My daughter sustained a head injury in her 20s. When we went to see John of God in Brazil together as I began to limp an amazing thing happened. After a treatment of psychic surgery from Joao, we had been instructed to return to the casita where we slept for 24 hours straight. When we both awakened, her brow had swelled for no apparent reason. She had had a sunburn, but that would not explain her enlarged brow. She acknowledged that the only time she had experienced this was after her head injury. I believe that Casey had a profound healing that day in Brazil.

There was a reason that this illness was not cleared during my two week visit with John of God. At the time I believed that I had failed, but over time I have come to realize that healing is not black-and-white, that there is a bigger picture at work here which is part of a loving Universe and part of the Great Mystery. As I have matured spiritually, my gratitude for how this Mystery has shaped and guided my life has grown.

Horses have been instrumental in bringing much guidance into my life, which has, in turn, brought much joy and evolution to my Soul.

“We are here to awaken from the illusion of our separateness.”–Thich Nhat Hanh

HealingMandala.jpg.w300h300When we talk about healing, what does this mean in its greatest sense?
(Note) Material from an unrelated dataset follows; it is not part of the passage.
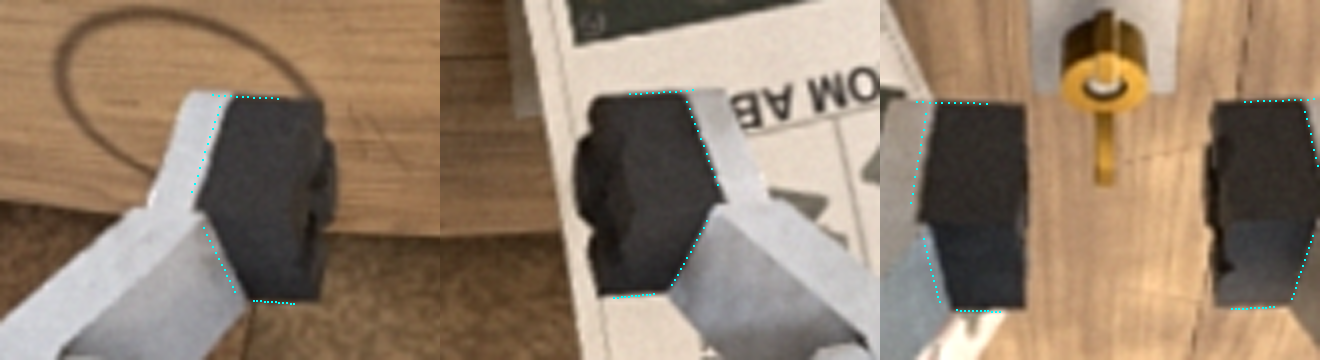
Does it mean the body heals? Does it mean that we feel better? What I have learned in my journey, is that true healing means bringing oneself to wholeness, understanding the totality of our existence; finding love from the inside out.
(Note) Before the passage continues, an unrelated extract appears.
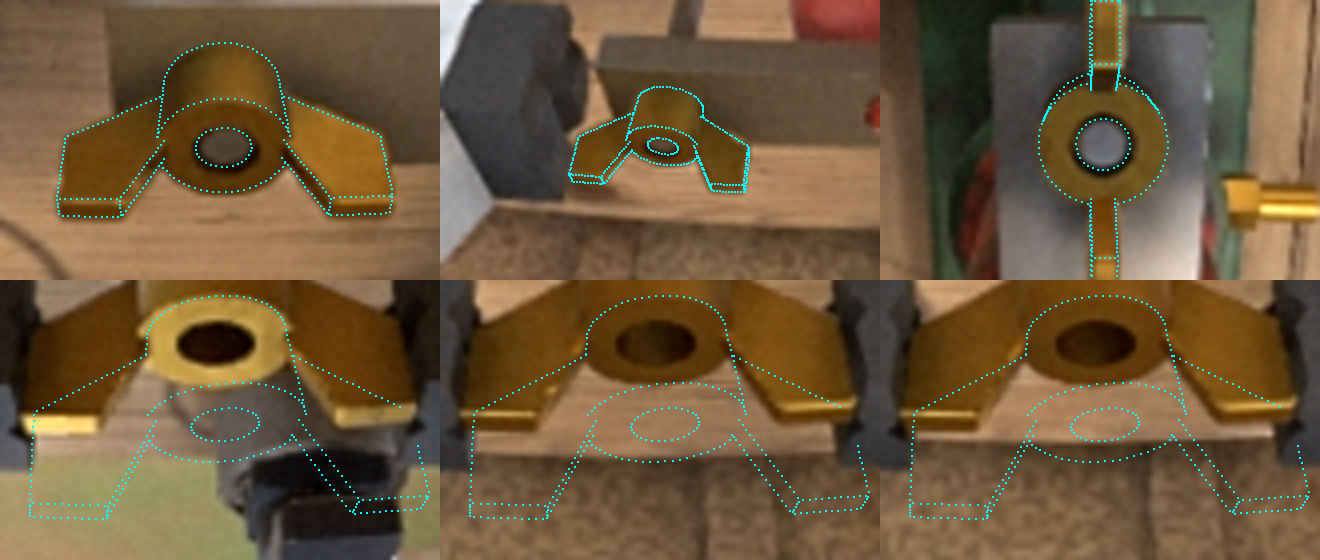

In my particular situation, I needed to understand that I was not my body. My body is, however, a vehicle to understand the totality of my soul. This can be mind-boggling, because we are not our minds either. The purpose of our physical incarnation is to have experiences and evolve. This in turn will grow and enrich our souls.
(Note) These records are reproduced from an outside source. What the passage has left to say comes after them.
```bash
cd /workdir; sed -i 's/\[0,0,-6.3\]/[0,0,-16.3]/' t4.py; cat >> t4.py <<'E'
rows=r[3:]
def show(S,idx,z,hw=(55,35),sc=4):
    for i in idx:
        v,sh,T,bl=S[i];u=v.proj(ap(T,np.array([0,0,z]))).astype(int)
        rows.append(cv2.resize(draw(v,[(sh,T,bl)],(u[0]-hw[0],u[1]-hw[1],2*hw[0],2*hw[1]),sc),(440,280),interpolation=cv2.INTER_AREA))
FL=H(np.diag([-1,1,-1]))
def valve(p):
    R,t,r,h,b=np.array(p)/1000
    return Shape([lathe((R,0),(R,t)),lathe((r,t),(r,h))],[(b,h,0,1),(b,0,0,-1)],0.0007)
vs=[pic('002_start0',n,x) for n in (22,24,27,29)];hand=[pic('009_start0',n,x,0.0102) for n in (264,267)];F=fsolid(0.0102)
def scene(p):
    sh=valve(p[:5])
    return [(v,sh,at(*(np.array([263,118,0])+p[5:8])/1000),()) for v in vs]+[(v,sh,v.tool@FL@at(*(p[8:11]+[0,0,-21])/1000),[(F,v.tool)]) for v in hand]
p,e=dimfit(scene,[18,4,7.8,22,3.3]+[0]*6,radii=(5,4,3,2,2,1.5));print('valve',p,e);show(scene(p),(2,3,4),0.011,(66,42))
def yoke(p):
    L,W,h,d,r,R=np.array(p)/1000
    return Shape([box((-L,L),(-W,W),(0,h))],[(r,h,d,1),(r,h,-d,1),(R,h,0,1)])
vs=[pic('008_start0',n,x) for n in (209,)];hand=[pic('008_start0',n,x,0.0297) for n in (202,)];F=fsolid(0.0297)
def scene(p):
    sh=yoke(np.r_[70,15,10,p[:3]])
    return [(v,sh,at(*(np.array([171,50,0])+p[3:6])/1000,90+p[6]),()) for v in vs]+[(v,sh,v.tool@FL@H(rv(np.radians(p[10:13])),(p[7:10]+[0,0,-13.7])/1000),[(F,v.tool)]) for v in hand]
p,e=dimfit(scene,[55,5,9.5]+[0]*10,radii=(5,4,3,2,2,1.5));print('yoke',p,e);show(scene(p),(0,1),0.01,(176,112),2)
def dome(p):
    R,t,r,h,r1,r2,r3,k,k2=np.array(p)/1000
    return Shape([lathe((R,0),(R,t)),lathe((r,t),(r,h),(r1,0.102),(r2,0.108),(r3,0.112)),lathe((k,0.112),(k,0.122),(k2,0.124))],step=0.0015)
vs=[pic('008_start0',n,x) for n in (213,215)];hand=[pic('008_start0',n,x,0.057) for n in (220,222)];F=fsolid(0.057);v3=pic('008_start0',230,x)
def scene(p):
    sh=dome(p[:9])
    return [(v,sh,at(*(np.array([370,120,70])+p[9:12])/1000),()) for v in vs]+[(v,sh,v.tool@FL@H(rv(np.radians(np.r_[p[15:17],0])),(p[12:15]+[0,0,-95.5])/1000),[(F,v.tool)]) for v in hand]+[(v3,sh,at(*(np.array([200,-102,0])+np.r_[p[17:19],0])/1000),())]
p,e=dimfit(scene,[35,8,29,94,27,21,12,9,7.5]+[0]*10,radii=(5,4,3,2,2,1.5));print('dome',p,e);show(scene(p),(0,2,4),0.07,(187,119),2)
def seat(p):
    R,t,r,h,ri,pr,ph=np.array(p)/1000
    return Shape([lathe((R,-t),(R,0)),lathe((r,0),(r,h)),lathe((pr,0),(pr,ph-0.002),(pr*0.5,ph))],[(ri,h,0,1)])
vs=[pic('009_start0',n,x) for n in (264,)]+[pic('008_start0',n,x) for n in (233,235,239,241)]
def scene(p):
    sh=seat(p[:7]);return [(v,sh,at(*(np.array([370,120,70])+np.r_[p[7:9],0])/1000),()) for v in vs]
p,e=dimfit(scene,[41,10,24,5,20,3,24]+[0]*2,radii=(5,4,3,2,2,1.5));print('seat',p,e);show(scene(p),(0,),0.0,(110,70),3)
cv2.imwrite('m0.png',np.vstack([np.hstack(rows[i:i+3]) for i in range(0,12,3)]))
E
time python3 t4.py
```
Many people who are born at this time, have chosen to enter into a challenging time in history, to be a helper. A light worker can be identified by taking on challenging circumstances and following it through to completion, or transformation.

In order to transform suffering, one has to enter the energy form of the suffering; the greatest healing happens from within the same vibrational frequency. Sometimes the healing manifests within the body, sometimes it doesn’t. Sometimes the heart comes to completion and the body dies. Some of the most profound healings happen when people face their mortality. To limit the concept of healing to the physical body is reductive. Some of the deepest healings I’ve witnessed were when people were working with life-threatening illnesses that were degenerative and irreversible.

Some people believe that certain souls choose to take on significant challenges in order to move themselves and their soul families forward in their evolutionary trajectory. If this sort of curriculum is consciously chosen by the higher self and physical healing is not a part of the program,   and acceptance and joy can be attained, the transformational value is immeasurable.

There are many who believe in the orthodoxy of the “law of attraction.” This is a valid truth, but one needs to consider that sometimes the soul attracts what is in the individual’s highest good, not necessarily what the ego wants. My ego would never have chosen this curriculum. But, in retrospect, and in view of the bigger picture prospective, I acknowledge my courage and growth and the evolution of those my life has touched.

Healing is a complex, mysterious and Sacred Journey. In expanding one’s understanding of true healing, our soul’s capacity for love and empathy expands. And, according to me, my fellow travelers and the Hokey Pokey, that’s what it’s all about.